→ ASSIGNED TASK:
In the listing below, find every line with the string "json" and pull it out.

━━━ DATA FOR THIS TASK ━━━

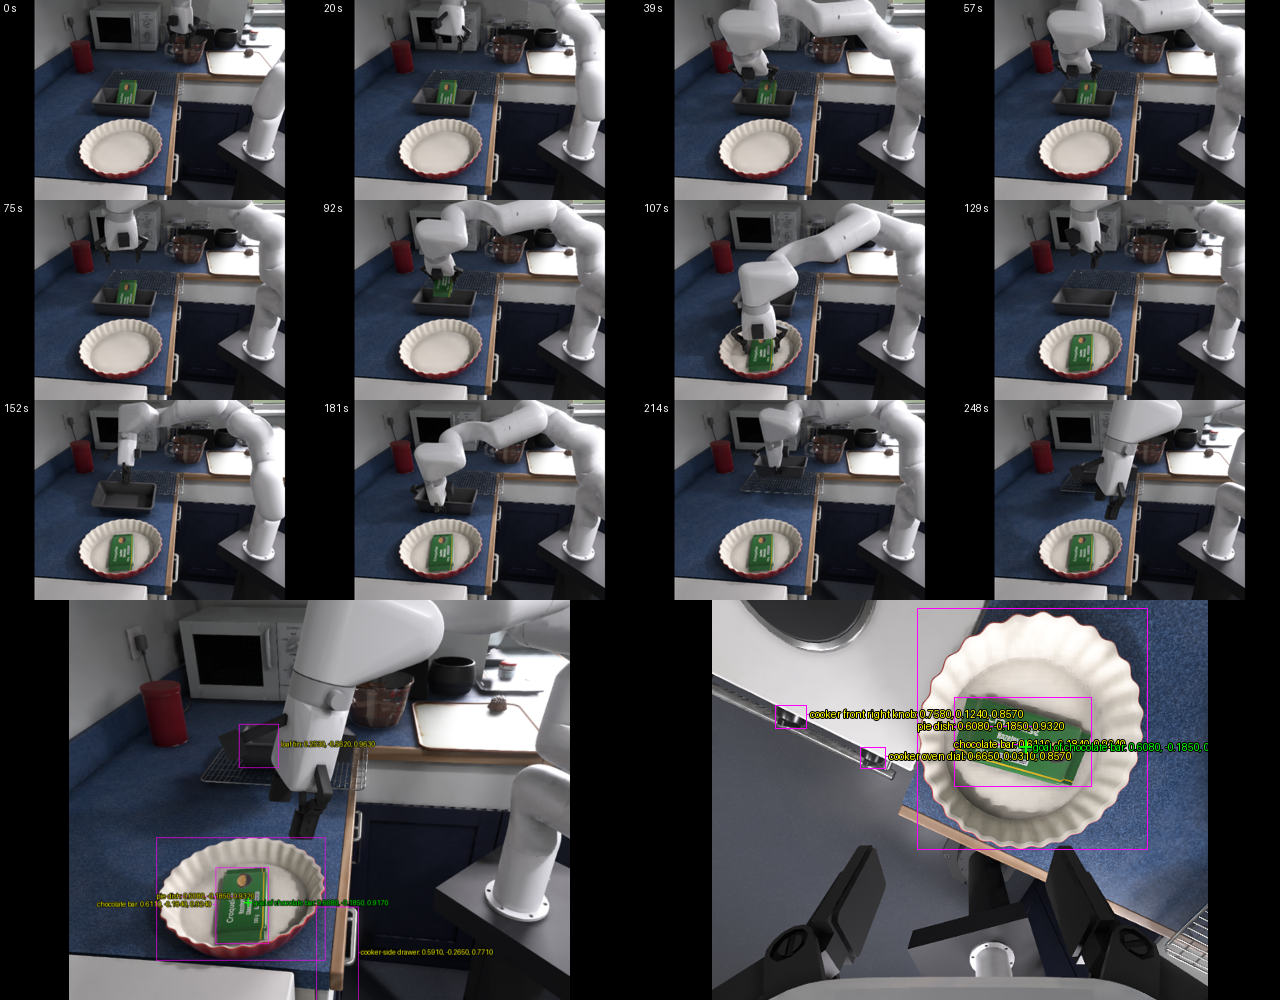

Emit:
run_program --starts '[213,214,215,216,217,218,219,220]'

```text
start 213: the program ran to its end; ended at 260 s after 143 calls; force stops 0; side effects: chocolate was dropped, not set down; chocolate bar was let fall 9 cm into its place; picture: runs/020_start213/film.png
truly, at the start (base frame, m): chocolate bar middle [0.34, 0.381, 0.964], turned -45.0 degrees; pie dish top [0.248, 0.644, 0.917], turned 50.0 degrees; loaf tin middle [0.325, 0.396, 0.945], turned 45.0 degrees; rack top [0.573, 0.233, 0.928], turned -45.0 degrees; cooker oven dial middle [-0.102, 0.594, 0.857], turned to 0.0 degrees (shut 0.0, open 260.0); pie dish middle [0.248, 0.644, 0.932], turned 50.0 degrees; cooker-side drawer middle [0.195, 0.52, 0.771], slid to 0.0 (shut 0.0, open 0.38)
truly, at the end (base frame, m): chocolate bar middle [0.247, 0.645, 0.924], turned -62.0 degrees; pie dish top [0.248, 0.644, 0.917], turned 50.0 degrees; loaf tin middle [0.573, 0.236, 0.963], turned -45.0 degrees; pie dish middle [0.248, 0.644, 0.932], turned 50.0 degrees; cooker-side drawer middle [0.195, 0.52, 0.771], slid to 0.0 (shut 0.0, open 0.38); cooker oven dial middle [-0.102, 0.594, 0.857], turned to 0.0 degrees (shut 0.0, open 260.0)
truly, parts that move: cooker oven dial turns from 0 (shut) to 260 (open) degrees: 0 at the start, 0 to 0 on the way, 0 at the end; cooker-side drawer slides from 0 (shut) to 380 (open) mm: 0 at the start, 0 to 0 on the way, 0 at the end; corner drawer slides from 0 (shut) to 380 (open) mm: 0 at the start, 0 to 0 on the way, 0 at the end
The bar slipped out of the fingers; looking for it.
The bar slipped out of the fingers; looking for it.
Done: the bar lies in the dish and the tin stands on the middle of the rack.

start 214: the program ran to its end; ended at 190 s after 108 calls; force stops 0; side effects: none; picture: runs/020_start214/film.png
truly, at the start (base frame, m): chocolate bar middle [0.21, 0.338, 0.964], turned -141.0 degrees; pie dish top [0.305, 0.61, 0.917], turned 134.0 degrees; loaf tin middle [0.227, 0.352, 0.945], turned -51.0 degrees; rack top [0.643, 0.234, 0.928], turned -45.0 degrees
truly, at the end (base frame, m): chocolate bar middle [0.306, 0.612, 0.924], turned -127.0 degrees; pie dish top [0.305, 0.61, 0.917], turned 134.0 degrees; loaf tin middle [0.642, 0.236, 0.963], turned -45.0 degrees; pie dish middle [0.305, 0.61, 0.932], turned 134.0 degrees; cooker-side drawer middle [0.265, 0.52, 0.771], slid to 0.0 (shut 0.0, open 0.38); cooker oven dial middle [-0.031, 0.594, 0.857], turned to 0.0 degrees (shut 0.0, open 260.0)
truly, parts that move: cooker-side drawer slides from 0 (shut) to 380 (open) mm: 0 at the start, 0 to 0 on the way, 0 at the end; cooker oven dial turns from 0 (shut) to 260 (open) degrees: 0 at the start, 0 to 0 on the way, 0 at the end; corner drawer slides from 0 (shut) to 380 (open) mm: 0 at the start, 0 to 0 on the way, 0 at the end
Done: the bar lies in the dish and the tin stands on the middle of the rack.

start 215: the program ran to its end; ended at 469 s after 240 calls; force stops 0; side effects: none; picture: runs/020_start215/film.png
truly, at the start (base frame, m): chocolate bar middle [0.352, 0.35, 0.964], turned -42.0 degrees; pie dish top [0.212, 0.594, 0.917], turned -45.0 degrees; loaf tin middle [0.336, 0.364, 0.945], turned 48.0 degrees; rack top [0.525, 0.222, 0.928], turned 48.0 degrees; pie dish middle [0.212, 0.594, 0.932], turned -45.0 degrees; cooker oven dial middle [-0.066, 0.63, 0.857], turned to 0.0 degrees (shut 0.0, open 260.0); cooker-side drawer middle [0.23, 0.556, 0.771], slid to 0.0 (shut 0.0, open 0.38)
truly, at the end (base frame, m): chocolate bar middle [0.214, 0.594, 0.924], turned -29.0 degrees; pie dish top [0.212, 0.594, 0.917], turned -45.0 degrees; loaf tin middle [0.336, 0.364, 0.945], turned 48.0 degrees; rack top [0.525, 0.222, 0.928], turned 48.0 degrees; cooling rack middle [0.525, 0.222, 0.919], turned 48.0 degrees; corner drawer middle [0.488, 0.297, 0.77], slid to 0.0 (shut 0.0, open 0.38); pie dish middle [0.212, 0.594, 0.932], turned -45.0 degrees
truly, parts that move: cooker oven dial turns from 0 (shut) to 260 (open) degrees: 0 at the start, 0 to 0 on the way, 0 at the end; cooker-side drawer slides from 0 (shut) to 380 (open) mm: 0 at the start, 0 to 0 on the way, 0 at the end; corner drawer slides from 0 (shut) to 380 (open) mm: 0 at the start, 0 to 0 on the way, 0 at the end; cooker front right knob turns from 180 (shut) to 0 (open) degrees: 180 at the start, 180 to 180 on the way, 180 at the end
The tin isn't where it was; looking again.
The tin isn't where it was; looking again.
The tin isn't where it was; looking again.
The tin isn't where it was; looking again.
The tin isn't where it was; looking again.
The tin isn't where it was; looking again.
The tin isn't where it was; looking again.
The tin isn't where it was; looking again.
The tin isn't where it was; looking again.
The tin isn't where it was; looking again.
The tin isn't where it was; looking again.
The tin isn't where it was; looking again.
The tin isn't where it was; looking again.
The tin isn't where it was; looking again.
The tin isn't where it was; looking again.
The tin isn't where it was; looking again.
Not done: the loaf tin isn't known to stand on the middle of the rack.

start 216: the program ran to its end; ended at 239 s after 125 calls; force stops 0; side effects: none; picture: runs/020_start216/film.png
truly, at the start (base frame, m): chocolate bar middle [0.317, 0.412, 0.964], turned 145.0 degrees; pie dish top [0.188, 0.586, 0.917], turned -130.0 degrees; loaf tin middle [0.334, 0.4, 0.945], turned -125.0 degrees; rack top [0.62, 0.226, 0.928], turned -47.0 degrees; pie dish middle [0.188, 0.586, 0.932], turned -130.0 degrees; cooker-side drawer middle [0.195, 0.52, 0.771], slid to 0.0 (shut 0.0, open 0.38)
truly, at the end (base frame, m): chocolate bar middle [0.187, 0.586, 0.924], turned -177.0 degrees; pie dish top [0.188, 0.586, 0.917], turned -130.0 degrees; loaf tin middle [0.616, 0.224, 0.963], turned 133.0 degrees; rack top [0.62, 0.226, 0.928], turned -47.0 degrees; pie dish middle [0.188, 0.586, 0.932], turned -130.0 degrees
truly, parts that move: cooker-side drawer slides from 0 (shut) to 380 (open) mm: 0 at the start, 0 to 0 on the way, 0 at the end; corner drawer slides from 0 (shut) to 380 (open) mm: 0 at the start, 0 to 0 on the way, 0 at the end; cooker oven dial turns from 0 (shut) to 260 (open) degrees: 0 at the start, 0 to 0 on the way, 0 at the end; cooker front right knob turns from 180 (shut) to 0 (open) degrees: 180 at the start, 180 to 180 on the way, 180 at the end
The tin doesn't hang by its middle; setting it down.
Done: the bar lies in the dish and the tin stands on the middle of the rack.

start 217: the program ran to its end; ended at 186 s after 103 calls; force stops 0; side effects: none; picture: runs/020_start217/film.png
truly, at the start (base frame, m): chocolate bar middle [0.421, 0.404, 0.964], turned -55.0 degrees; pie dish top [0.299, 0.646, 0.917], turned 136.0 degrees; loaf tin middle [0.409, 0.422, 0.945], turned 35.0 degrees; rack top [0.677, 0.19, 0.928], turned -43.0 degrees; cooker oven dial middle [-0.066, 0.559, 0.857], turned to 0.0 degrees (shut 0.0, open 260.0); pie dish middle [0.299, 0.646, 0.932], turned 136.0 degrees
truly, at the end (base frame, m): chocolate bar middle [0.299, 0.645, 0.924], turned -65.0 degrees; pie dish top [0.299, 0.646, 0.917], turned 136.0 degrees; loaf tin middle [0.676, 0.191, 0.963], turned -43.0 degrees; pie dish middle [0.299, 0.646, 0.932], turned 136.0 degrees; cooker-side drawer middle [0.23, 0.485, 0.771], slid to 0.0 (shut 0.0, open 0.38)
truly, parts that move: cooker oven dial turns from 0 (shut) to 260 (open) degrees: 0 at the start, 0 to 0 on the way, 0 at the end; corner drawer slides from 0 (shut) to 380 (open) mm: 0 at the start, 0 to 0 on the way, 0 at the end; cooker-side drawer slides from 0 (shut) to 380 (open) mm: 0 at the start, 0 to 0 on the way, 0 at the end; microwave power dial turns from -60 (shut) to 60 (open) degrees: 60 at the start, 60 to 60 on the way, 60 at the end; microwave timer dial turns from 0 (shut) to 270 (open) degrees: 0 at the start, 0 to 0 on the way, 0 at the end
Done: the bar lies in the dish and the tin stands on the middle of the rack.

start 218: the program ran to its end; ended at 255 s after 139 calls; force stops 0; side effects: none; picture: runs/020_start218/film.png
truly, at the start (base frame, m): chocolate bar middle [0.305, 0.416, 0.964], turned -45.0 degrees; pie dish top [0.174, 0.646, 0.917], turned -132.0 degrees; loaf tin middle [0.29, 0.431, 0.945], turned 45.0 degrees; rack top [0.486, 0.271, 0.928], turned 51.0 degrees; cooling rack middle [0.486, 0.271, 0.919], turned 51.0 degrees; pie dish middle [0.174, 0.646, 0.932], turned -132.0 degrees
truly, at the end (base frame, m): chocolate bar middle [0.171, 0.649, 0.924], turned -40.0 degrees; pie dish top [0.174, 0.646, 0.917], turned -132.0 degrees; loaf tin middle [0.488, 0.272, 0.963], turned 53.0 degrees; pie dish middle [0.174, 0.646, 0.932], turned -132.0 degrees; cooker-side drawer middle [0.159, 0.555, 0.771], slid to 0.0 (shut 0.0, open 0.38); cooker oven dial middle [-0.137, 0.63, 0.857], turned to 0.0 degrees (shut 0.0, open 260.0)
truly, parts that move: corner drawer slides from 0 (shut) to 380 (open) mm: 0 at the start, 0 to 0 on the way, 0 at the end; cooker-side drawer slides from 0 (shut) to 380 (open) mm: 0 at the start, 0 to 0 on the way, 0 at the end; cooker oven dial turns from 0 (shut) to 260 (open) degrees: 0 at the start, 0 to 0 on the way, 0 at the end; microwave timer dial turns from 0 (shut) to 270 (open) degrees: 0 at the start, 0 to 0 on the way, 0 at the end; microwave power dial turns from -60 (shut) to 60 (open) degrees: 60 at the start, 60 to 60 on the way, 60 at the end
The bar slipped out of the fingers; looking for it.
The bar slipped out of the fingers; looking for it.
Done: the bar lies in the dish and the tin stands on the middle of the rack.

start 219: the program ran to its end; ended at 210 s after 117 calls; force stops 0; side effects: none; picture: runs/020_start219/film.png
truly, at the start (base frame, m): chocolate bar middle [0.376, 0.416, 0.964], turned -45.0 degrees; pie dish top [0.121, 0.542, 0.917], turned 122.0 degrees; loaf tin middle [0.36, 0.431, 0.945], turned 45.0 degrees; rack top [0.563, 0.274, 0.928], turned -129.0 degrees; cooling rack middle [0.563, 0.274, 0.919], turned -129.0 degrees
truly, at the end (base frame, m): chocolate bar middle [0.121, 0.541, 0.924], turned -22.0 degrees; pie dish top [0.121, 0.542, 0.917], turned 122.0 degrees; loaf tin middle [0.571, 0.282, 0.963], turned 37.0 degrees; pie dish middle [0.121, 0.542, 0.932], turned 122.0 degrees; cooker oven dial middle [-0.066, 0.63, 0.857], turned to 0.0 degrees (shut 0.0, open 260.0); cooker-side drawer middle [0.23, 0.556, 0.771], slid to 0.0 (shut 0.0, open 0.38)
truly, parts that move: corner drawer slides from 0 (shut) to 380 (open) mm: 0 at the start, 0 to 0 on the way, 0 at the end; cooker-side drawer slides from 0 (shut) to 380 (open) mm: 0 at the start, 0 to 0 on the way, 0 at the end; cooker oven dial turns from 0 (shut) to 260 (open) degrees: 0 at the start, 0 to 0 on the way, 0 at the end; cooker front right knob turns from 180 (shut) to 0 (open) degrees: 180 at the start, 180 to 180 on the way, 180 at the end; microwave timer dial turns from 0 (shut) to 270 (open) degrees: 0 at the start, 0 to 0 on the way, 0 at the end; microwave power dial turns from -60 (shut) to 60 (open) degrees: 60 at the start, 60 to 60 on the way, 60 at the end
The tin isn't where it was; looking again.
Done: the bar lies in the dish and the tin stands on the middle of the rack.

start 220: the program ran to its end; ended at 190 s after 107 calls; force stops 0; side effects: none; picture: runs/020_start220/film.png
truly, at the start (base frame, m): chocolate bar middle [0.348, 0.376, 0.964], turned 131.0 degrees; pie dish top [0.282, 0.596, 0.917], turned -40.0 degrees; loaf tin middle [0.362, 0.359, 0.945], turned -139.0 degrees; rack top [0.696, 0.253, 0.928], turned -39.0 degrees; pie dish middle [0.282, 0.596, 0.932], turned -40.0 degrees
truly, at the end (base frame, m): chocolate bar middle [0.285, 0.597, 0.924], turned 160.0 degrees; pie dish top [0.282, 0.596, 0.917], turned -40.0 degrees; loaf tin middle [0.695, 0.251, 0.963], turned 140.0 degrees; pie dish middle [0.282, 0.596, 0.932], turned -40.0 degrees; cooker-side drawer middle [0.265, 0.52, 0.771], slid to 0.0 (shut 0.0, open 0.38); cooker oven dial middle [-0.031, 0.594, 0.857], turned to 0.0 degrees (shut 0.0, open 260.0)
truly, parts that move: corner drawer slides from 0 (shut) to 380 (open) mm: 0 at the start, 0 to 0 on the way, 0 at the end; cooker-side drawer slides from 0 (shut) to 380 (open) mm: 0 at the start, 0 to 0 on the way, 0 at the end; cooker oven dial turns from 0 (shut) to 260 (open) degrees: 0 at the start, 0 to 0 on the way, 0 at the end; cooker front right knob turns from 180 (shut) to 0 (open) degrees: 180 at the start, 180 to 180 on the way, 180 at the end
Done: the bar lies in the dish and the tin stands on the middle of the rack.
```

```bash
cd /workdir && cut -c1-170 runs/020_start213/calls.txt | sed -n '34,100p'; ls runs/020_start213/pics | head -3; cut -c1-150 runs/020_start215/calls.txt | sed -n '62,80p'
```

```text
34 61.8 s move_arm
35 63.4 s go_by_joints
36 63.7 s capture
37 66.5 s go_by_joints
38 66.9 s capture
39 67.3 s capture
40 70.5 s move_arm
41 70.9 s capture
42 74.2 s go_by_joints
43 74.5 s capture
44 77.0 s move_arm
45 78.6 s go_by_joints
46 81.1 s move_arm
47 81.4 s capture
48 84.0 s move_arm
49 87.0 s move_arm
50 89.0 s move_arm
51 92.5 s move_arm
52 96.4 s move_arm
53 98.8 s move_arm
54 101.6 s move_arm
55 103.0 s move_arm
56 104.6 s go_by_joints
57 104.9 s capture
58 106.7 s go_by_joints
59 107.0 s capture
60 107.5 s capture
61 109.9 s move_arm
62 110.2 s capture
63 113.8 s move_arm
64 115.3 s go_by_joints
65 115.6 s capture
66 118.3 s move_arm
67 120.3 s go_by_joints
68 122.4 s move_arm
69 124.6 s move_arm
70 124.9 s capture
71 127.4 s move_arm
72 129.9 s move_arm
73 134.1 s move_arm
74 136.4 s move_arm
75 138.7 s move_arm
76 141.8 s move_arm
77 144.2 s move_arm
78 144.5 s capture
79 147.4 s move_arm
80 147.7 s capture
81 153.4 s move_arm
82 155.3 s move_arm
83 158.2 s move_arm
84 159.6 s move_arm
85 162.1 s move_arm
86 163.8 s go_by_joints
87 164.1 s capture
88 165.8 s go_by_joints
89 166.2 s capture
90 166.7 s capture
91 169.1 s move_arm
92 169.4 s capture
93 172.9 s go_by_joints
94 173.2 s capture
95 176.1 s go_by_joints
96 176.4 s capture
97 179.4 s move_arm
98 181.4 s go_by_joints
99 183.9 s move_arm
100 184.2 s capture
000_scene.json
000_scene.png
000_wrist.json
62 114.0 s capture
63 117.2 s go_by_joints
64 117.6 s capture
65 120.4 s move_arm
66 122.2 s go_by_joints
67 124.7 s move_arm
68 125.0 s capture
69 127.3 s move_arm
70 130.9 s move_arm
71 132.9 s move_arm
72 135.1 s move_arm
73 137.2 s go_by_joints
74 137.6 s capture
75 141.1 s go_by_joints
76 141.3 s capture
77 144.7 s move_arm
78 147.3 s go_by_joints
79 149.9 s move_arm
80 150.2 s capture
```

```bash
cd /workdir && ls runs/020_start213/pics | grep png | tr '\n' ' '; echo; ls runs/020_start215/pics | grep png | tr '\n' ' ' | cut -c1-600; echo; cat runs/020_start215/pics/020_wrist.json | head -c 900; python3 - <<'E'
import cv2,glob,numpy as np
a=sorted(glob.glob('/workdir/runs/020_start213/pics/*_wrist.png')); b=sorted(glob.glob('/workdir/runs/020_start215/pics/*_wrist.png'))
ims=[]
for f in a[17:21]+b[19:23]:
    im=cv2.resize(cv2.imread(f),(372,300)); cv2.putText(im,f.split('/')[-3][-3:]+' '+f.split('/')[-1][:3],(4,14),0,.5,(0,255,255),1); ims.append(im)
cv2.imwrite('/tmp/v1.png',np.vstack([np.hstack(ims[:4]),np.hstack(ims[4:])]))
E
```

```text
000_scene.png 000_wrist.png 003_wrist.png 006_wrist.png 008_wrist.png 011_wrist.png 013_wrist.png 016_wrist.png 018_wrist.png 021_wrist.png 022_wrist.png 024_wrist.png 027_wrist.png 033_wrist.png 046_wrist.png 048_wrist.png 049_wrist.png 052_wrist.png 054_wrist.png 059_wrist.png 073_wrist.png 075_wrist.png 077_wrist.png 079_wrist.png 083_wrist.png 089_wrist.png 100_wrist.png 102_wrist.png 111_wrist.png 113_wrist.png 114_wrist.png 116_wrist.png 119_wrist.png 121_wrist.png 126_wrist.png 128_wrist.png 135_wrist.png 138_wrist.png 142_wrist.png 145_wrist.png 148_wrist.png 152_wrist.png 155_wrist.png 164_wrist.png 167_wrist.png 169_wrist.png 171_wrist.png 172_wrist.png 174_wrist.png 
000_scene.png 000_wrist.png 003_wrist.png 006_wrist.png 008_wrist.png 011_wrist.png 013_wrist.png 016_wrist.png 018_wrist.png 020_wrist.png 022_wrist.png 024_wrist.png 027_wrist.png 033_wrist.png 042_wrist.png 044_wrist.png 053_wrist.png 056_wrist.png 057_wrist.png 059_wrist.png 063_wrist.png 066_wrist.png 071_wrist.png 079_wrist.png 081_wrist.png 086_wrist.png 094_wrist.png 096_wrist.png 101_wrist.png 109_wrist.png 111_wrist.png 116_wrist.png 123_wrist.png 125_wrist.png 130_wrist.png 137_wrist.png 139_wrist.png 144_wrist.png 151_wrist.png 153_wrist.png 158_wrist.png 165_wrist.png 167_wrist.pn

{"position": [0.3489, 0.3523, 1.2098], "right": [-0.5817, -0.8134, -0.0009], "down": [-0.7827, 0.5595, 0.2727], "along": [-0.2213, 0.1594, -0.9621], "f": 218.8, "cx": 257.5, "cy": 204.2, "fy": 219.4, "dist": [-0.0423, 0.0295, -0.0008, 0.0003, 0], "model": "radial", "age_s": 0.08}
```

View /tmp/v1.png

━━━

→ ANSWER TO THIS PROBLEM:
000_scene.json
000_wrist.json
cd /workdir && ls runs/020_start213/pics | grep png | tr '\n' ' '; echo; ls runs/020_start215/pics | grep png | tr '\n' ' ' | cut -c1-600; echo; cat runs/020_start215/pics/020_wrist.json | head -c 900; python3 - <<'E'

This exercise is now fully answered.